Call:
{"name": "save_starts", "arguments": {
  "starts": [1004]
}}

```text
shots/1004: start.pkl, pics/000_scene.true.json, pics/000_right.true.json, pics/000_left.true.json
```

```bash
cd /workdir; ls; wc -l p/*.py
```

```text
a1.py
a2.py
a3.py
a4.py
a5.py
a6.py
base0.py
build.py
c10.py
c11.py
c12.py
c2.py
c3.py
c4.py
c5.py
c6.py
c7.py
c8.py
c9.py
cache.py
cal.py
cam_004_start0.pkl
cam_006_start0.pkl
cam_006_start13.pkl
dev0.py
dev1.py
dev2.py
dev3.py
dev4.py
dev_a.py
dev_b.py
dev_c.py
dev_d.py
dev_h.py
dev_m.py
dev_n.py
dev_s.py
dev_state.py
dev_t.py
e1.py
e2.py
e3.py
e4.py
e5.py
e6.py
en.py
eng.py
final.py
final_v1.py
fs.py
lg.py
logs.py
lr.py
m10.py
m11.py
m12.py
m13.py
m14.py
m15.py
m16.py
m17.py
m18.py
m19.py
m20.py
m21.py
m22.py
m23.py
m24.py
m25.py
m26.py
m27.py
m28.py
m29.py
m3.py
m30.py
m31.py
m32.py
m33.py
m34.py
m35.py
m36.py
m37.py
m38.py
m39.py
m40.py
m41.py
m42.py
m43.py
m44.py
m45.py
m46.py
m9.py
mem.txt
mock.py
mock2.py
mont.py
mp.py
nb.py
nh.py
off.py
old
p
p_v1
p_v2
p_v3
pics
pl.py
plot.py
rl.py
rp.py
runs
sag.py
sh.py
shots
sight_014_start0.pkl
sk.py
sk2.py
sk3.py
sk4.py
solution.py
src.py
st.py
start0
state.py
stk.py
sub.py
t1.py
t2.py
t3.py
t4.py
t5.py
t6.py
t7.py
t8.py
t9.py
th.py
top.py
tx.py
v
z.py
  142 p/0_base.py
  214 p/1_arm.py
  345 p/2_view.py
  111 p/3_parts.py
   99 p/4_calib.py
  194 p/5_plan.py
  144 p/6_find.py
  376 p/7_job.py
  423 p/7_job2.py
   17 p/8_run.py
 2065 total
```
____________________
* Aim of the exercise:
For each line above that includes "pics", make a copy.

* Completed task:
shots/1004: start.pkl, pics/000_scene.true.json, pics/000_right.true.json, pics/000_left.true.json
pics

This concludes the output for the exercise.